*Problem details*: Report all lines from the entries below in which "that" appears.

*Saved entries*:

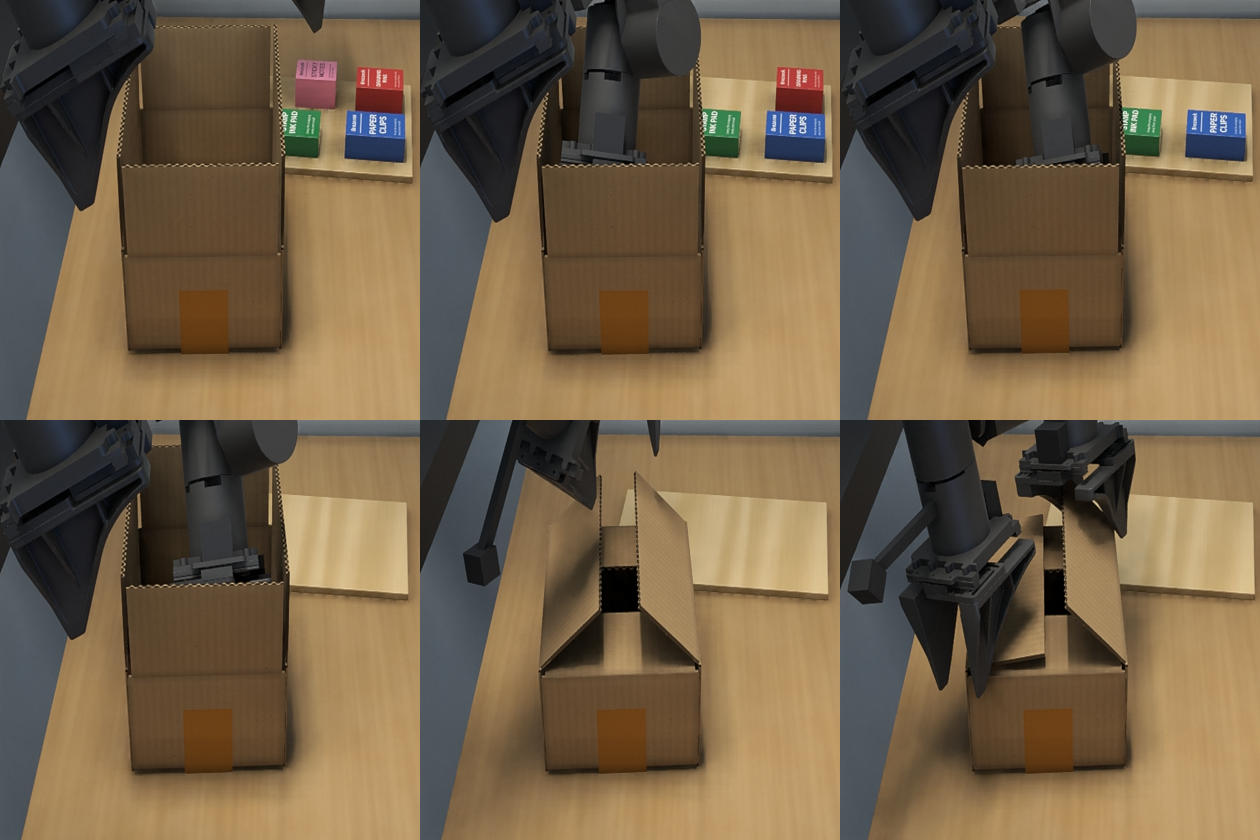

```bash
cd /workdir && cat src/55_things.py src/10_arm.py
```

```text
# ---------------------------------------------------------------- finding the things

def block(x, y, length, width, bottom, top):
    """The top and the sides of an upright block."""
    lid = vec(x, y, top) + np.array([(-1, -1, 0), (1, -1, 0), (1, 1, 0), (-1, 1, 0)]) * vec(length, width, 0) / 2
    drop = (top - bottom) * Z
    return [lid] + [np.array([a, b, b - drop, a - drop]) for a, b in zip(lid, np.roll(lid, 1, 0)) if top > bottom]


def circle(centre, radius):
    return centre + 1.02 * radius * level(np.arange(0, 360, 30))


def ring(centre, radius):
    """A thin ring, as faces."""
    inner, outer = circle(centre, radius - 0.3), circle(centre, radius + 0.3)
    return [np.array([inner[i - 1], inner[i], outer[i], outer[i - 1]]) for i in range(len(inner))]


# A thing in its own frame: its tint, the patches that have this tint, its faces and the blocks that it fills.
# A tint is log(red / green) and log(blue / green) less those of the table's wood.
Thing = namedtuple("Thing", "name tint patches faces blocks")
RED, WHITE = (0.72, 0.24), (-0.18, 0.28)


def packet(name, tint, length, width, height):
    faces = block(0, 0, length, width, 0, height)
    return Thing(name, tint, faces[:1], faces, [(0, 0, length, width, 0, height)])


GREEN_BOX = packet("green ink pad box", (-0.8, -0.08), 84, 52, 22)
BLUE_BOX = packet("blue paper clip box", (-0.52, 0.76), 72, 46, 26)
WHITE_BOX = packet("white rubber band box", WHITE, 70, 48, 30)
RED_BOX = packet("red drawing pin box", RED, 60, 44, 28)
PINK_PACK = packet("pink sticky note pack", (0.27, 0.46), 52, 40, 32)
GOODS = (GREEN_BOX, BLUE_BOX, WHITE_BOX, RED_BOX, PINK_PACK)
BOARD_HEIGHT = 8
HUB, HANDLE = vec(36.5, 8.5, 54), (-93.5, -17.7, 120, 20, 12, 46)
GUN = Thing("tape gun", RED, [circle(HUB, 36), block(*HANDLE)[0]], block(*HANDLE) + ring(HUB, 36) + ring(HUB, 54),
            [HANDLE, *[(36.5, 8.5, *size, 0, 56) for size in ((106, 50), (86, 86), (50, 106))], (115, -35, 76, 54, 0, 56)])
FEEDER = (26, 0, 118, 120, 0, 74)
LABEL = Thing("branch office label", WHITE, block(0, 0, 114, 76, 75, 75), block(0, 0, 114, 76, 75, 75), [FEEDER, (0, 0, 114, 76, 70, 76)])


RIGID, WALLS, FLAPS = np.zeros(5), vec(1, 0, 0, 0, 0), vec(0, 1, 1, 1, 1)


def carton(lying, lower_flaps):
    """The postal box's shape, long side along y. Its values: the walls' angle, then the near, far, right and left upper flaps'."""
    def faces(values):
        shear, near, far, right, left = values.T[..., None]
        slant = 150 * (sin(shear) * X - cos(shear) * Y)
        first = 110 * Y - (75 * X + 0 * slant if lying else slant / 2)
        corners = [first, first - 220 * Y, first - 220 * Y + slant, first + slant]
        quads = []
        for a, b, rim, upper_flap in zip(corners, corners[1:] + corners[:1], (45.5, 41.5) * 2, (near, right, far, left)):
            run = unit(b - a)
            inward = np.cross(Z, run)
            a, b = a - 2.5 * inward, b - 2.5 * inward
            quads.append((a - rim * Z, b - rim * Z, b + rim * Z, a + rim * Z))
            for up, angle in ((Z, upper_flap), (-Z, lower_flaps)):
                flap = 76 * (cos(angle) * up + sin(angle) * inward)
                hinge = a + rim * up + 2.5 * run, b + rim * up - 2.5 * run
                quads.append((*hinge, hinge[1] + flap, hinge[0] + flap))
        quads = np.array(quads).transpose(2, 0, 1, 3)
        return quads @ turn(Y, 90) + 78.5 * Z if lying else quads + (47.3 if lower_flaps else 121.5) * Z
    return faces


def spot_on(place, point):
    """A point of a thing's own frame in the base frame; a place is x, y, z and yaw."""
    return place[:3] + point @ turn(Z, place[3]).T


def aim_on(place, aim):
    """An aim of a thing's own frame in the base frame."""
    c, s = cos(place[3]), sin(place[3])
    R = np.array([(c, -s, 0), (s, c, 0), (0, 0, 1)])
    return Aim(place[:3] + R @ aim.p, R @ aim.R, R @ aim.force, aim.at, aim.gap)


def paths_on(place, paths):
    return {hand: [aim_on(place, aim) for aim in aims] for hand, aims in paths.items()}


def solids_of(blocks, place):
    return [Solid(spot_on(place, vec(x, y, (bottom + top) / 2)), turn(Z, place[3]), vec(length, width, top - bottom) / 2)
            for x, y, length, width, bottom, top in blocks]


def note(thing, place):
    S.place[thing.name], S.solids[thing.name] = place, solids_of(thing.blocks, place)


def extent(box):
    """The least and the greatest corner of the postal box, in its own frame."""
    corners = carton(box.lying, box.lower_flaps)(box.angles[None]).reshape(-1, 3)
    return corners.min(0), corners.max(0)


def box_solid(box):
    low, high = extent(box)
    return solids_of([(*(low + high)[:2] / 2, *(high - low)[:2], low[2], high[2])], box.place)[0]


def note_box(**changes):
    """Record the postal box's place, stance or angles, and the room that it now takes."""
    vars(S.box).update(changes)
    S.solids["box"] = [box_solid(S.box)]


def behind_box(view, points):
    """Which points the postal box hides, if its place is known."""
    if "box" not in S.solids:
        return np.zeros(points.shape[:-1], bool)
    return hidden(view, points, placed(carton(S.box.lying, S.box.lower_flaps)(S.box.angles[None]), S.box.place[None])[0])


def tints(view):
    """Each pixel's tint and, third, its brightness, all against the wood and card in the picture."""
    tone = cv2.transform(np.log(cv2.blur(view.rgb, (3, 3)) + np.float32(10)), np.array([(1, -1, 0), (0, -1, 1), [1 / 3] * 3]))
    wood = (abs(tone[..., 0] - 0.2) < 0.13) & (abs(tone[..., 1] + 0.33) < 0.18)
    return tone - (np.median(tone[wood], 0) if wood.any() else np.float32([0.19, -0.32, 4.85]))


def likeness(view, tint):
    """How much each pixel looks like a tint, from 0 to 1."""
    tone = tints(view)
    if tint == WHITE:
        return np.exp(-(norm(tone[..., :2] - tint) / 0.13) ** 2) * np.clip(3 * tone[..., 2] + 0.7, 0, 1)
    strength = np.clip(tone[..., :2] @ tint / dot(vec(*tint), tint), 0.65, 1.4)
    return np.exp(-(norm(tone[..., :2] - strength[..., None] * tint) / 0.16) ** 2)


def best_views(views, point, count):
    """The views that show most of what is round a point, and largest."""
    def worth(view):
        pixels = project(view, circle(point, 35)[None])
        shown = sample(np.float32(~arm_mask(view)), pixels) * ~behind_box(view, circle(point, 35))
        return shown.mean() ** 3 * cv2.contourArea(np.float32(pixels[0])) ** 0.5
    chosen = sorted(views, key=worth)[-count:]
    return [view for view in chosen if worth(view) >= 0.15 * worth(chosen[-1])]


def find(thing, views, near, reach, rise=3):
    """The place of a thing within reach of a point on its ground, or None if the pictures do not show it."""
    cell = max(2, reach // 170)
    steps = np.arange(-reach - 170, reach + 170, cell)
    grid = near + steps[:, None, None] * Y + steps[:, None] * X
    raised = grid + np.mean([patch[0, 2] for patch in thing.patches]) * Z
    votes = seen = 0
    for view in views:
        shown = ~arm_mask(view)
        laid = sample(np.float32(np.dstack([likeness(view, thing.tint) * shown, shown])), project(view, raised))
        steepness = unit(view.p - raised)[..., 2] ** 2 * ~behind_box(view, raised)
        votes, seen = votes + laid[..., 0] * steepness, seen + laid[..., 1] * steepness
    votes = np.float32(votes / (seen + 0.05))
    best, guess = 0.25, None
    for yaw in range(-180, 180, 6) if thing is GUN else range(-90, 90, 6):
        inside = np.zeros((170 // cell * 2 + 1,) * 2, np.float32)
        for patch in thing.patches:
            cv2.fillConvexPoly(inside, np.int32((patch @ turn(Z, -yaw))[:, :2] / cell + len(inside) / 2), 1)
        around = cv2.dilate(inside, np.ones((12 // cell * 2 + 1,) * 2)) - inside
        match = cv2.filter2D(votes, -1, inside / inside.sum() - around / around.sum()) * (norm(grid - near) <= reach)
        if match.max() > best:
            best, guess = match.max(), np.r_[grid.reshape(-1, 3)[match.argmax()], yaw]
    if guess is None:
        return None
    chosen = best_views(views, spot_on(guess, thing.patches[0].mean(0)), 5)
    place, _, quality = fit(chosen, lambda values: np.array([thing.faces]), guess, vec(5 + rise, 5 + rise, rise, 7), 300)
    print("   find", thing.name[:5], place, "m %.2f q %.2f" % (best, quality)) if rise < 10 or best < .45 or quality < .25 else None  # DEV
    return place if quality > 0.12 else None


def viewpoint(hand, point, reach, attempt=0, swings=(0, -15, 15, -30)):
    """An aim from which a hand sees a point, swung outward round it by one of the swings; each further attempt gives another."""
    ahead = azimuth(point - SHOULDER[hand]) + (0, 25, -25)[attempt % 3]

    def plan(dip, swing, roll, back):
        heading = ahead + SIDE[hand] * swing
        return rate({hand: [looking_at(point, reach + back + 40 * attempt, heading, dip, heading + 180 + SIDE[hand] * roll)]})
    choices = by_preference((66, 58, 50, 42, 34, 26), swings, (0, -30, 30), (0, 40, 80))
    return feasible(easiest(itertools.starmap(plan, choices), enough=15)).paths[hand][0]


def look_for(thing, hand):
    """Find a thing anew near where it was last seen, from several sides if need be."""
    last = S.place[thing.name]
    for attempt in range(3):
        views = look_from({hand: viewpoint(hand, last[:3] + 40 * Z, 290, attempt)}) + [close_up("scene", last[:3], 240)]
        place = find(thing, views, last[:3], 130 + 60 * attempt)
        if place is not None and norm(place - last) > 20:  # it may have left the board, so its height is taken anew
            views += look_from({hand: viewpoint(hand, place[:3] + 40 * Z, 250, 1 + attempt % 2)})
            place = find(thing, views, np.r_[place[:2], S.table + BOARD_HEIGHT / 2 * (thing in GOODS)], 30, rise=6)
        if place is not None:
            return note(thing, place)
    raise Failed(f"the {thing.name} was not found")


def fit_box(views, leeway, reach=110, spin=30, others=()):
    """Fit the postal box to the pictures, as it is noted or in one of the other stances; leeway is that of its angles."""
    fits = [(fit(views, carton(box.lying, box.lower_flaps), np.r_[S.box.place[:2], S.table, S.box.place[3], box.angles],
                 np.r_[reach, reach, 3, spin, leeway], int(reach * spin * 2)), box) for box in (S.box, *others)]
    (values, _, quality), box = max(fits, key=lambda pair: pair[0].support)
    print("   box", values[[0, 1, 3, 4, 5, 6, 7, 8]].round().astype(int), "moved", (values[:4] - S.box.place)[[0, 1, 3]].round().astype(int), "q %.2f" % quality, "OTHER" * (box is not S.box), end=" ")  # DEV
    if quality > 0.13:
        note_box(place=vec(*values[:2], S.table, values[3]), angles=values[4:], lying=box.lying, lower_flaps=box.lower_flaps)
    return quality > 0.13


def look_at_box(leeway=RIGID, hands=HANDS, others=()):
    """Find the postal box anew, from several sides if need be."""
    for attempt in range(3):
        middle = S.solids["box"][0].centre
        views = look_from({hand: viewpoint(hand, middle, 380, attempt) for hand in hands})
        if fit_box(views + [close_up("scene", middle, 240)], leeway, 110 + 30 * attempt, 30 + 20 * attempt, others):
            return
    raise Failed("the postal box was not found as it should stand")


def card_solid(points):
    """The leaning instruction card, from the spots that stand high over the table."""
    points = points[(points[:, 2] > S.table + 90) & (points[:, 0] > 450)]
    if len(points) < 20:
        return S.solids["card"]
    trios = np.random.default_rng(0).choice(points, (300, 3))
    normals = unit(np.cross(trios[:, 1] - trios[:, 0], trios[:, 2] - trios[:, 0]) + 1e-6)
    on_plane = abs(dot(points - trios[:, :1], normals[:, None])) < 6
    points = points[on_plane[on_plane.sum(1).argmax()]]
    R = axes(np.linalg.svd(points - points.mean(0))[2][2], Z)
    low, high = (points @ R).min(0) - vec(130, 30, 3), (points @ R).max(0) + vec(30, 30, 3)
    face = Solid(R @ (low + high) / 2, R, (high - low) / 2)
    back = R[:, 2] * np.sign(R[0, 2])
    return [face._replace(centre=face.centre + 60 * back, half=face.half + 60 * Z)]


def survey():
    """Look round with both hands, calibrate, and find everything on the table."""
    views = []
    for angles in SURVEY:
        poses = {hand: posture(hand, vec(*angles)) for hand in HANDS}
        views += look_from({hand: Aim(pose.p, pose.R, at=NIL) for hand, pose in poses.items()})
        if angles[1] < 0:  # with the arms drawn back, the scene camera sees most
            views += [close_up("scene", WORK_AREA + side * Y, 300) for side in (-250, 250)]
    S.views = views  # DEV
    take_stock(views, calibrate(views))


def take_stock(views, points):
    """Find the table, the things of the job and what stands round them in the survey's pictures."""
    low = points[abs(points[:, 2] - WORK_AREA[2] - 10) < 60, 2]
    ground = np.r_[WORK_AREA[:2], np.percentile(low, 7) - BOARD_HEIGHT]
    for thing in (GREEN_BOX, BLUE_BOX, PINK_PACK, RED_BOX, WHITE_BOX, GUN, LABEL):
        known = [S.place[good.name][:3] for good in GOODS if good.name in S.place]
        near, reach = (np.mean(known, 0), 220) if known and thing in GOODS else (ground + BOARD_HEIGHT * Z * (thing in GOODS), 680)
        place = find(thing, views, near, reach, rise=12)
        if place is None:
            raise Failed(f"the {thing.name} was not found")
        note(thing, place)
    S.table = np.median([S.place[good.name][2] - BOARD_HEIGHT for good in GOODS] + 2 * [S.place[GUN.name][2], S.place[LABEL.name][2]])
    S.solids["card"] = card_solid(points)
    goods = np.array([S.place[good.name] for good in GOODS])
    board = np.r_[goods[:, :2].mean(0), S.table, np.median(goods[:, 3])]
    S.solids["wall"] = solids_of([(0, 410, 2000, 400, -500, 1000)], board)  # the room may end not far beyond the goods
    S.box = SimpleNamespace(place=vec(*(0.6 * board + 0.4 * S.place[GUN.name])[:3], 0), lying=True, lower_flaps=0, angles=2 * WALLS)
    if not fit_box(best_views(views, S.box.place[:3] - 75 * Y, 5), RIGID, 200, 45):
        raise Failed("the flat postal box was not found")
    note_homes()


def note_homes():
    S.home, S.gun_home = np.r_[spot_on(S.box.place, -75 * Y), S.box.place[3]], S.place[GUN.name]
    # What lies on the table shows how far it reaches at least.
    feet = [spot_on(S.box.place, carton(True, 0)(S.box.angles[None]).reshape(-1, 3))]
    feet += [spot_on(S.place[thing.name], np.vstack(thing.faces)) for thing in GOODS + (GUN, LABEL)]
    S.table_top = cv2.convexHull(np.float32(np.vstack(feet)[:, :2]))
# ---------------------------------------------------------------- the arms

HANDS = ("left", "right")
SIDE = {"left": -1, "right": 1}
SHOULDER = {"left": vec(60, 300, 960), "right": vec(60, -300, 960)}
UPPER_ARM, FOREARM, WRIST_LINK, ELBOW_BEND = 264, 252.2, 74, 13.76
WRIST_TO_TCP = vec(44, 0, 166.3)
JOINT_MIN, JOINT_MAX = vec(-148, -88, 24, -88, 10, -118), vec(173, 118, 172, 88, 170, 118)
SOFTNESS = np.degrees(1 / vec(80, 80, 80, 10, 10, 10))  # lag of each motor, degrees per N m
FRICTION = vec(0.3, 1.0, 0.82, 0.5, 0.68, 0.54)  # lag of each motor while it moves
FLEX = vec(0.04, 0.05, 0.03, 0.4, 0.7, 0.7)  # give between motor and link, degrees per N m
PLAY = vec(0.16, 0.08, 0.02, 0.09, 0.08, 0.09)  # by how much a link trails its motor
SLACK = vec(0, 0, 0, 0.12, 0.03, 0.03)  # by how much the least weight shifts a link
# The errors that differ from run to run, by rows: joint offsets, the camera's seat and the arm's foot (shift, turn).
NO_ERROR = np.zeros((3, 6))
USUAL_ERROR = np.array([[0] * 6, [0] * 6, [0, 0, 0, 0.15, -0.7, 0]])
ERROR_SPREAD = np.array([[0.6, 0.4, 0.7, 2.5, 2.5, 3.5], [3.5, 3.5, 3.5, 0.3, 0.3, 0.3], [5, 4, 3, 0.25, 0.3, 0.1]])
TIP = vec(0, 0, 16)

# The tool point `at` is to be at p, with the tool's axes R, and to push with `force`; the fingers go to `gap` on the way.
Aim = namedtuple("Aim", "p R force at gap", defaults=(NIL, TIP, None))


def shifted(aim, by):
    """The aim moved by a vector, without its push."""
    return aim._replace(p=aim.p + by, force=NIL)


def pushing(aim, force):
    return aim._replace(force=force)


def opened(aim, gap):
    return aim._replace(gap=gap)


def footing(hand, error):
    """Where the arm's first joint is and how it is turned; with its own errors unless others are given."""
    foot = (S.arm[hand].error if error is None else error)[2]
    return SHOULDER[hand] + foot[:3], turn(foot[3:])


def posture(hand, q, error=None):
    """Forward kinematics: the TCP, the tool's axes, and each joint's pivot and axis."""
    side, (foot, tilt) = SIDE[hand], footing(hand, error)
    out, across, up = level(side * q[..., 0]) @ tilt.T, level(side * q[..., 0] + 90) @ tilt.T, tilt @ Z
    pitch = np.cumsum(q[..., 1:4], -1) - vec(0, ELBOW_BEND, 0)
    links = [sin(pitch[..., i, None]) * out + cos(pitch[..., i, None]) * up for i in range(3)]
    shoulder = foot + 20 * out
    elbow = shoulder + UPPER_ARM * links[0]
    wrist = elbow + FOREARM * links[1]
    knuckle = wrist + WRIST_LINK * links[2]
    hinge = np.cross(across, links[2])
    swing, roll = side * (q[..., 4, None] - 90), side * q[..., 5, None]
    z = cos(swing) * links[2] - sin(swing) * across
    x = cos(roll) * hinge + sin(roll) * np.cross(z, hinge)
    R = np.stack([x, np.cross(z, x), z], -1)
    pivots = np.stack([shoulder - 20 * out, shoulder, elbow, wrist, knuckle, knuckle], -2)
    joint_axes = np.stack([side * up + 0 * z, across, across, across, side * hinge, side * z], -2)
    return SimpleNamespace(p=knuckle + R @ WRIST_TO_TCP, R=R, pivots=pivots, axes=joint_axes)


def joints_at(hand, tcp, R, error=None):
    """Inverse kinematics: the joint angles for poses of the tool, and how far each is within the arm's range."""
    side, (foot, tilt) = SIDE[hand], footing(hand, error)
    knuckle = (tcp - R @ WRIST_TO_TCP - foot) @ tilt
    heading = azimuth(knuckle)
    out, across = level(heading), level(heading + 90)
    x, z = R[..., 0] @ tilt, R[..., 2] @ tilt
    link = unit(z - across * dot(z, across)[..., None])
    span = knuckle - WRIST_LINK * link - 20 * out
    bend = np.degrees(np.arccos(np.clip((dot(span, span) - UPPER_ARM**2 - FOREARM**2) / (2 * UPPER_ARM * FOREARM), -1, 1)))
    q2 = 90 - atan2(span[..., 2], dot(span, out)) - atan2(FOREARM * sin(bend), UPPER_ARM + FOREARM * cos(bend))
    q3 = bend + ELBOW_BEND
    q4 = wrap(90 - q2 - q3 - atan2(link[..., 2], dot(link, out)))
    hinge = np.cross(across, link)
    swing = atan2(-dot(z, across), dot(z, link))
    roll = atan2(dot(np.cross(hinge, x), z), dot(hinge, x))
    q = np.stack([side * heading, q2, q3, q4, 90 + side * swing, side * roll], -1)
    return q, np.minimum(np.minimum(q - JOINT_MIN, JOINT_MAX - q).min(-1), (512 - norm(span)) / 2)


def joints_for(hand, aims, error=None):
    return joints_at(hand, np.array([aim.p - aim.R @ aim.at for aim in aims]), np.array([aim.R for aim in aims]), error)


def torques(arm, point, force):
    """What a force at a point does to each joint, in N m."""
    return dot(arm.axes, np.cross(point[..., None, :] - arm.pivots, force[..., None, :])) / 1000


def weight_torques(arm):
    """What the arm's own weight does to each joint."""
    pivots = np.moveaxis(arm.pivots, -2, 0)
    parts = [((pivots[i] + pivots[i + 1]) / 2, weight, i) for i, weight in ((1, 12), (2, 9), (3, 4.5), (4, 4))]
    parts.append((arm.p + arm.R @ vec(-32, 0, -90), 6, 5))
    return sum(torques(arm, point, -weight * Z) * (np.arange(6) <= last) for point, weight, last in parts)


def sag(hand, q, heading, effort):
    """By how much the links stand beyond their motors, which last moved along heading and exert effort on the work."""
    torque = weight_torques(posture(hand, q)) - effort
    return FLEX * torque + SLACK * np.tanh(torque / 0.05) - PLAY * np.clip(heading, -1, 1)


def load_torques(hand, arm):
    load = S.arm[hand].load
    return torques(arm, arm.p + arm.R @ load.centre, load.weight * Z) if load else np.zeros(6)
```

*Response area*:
# A thing in its own frame: its tint, the patches that have this tint, its faces and the blocks that it fills.
    """Record the postal box's place, stance or angles, and the room that it now takes."""
    """The views that show most of what is round a point, and largest."""
    """Fit the postal box to the pictures, as it is noted or in one of the other stances; leeway is that of its angles."""
    """The leaning instruction card, from the spots that stand high over the table."""
# The errors that differ from run to run, by rows: joint offsets, the camera's seat and the arm's foot (shift, turn).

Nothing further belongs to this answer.